2.2 'Das Präsentierte'

Das Ziel von Inhalt und Objekt ist es, „das Präsentierte in einem Sinne, wo es den Inhalt bedeutet, von dem Präsentierten in dem anderen Sinne, wo es zur Bezeichnung des Objekts verwendet wird, zu unterscheiden“(Twardowski 1894, 4). Die Hauptthese lautet, dass in jedem mentalen Akt ein Inhalt und ein Objekt unterschieden werden müssen. Diese Unterscheidung ermöglicht es Twardowski, dies zu verdeutlichen

Twardowskis These:

Jedes mentale Phänomen hat einen Inhalt und ein Objekt und ist auf sein Objekt gerichtet, nicht auf seinen Inhalt.

Auf der Grundlage der Unterscheidung zwischen Inhalt und Objekt ist Twardowski wiederum in der Lage, Brentanos Begriff des "immanenten Objekts" in einer Präsentation zu verdeutlichen, indem er ihn mit dem Begriff des Inhalts identifiziert, und Brentanos Begriff des "Objekts von" eine Präsentation 'durch Identifizieren mit dem Begriff des Objekts.

Die Unterscheidung zwischen Inhalt und Gegenstand einer Präsentation beruht auf einem psychologischen oder epistemischen Unterschied, der grob gesagt das mentale Gegenstück zu Freges Unterscheidung zwischen Sinn und Bezug ist. Das Objekt einer Präsentation, sagt Twardowski unter Verwendung der Zimmermann-Terminologie, ist das, was in einer Präsentation präsentiert wird; Der Inhalt ist der, durch den das Objekt präsentiert wird. Ein wichtiges Argument, das Twardowski für diese Unterscheidung vorbringt - und das die Analogie zu Freges Unterscheidung verstärkt -, ist, dass wir dasselbe Objekt auf zwei verschiedene Arten präsentieren können, indem wir zwei Präsentationen mit demselben Objekt, aber mit unterschiedlichem Inhalt haben. Twardowski nennt solche Präsentationen Wechselvorstellungen. Die Darstellung des römischen Juvavum und die Darstellung des Geburtsortes Mozarts haben das gleiche Ziel, Salzburg; Ihr Inhalt unterscheidet sich jedoch. Um eine grobe Analogie zu bieten, stellen Sie sich einen Pfeil vor, der auf ein Objekt zeigt: Das Objekt ist das, worauf der Pfeil zeigt, der Inhalt ist das, was der Pfeil zum Pfeil macht, dh es ist auf dieses Objekt gerichtet und nicht zum anderen. Die Handlung ist nur das "Hinrichten" des Pfeils. Austauschbare Präsentationen sind wie zwei Pfeile, die auf dasselbe Objekt zeigen. Die Handlung ist nur das "Hinrichten" des Pfeils. Austauschbare Präsentationen sind wie zwei Pfeile, die auf dasselbe Objekt zeigen. Die Handlung ist nur das "Hinrichten" des Pfeils. Austauschbare Präsentationen sind wie zwei Pfeile, die auf dasselbe Objekt zeigen.
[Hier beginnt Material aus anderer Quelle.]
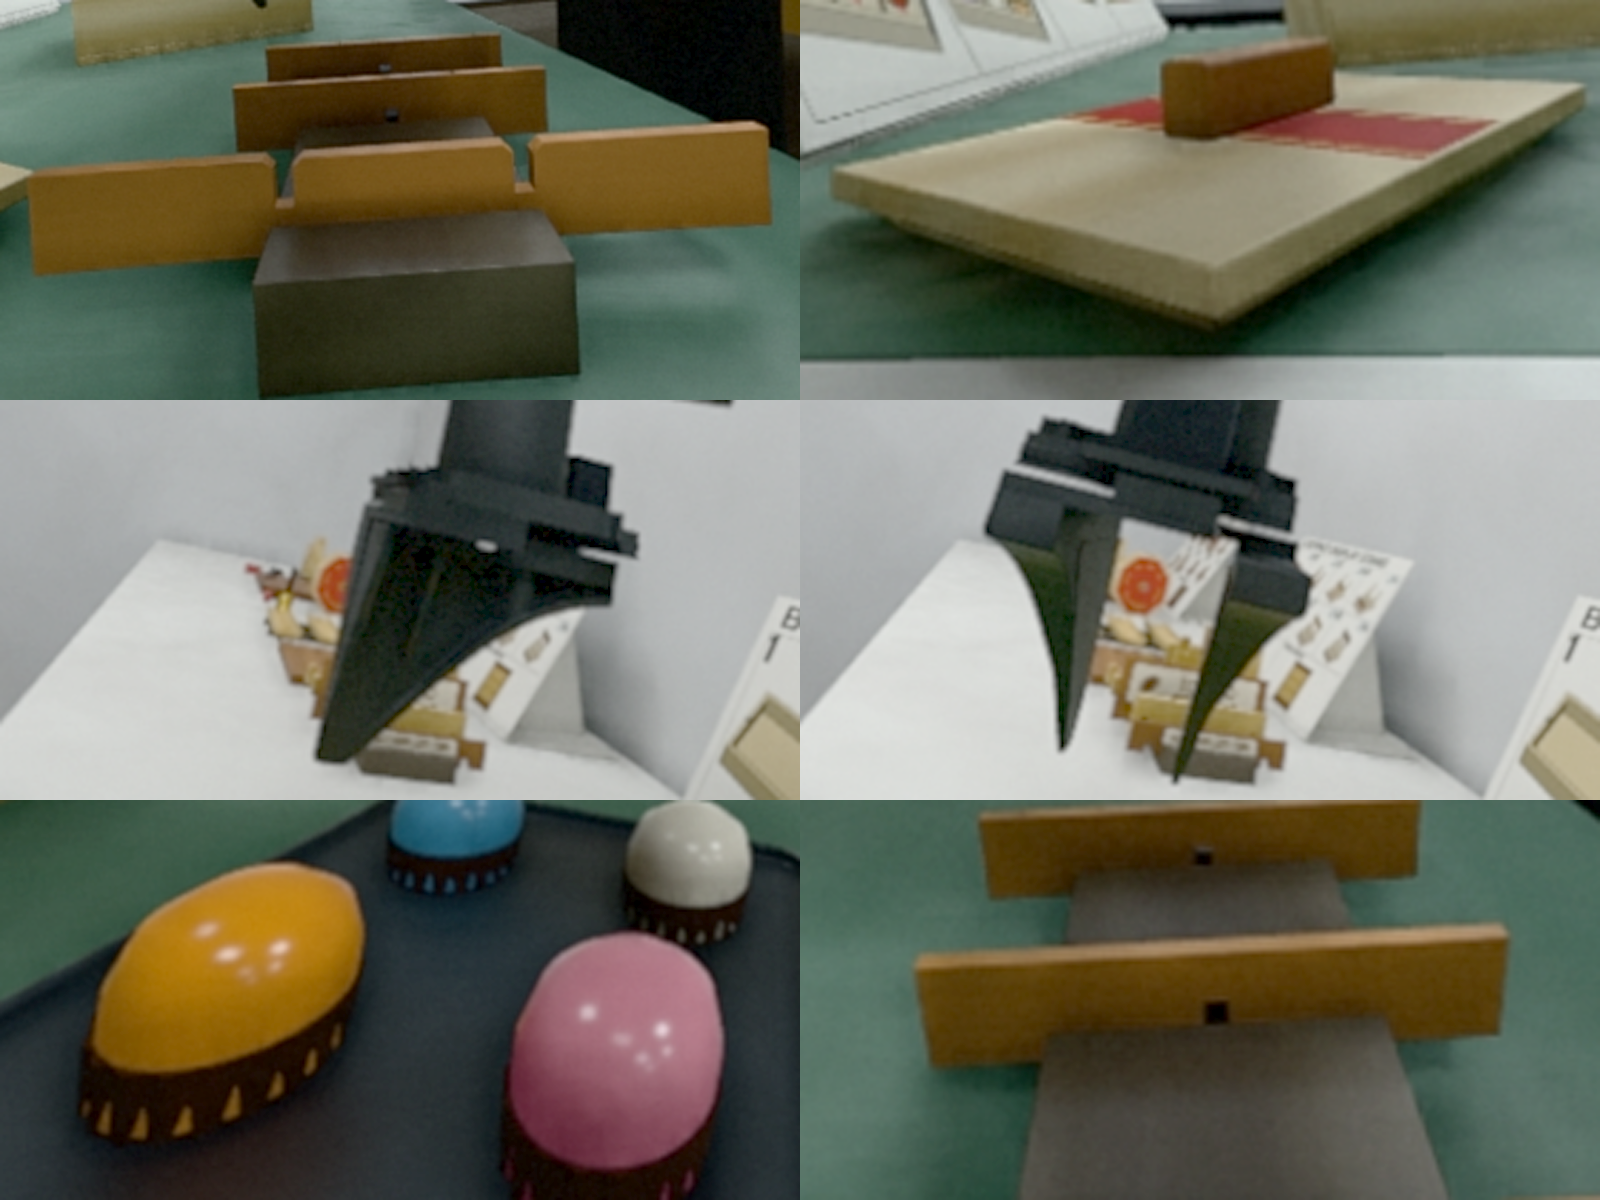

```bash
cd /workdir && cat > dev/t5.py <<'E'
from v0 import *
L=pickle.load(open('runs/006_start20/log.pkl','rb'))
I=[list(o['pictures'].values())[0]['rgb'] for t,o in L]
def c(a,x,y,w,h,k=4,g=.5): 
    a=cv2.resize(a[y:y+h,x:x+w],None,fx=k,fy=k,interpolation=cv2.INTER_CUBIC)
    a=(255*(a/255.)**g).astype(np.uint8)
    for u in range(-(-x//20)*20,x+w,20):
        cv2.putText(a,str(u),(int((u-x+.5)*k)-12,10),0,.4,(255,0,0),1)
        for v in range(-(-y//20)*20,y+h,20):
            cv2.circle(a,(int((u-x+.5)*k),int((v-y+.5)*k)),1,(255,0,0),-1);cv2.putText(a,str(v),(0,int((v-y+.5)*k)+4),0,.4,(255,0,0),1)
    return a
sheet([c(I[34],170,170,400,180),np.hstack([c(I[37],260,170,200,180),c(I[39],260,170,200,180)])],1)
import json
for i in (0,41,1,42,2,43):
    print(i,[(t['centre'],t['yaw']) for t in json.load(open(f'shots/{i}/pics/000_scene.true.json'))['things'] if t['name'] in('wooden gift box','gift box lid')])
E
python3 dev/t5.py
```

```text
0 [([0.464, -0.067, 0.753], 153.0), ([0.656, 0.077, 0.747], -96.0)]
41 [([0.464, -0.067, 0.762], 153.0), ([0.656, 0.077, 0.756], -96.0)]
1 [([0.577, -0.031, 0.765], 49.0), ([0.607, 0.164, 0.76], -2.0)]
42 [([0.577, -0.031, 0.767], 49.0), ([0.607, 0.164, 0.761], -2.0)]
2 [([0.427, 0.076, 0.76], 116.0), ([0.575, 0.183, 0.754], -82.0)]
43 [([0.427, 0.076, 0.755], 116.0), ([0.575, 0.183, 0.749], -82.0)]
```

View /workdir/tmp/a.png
Twardowski denkt auf folgende Weise über den Unterschied zwischen Handlung, Inhalt und Objekt nach. Ein Akt der Präsentation ist ein mentales Ereignis, das zu einer bestimmten Zeit in unserem Geist stattfindet. Der Inhalt befindet sich buchstäblich im Geist und existiert abhängig von der Handlung, solange die Handlung dies tut. Das Objekt ist stattdessen unabhängig von der mentalen Handlung (1894, 1, 4; §7, 36) und im Allgemeinen nicht im Kopf, obwohl in einigen besonderen Fällen das Objekt einer Präsentation ein mentaler Gegenstand sein kann. Dieser Sonderfall ist der Fall, in dem der Inhalt einer Präsentation die Rolle des Objekts einer anderen Präsentation spielt. Dies ist nicht selten, denn jedes Mal, wenn wir den Inhalt einer Präsentation diskutieren, ihre Eigenschaften und ihre Beziehungen zu anderen Dingen beschreiben, präsentieren wir sie. Und damit dies möglich ist,Der Inhalt muss die Rolle des Objekts in den Präsentationen spielen, die wir haben (was wir Präsentationen zweiter Ordnung nennen würden). Um die Pfeilmetapher noch einmal zu verwenden, sind Präsentationen zweiter Ordnung wie ein Pfeil, der auf einen anderen Pfeil gerichtet ist.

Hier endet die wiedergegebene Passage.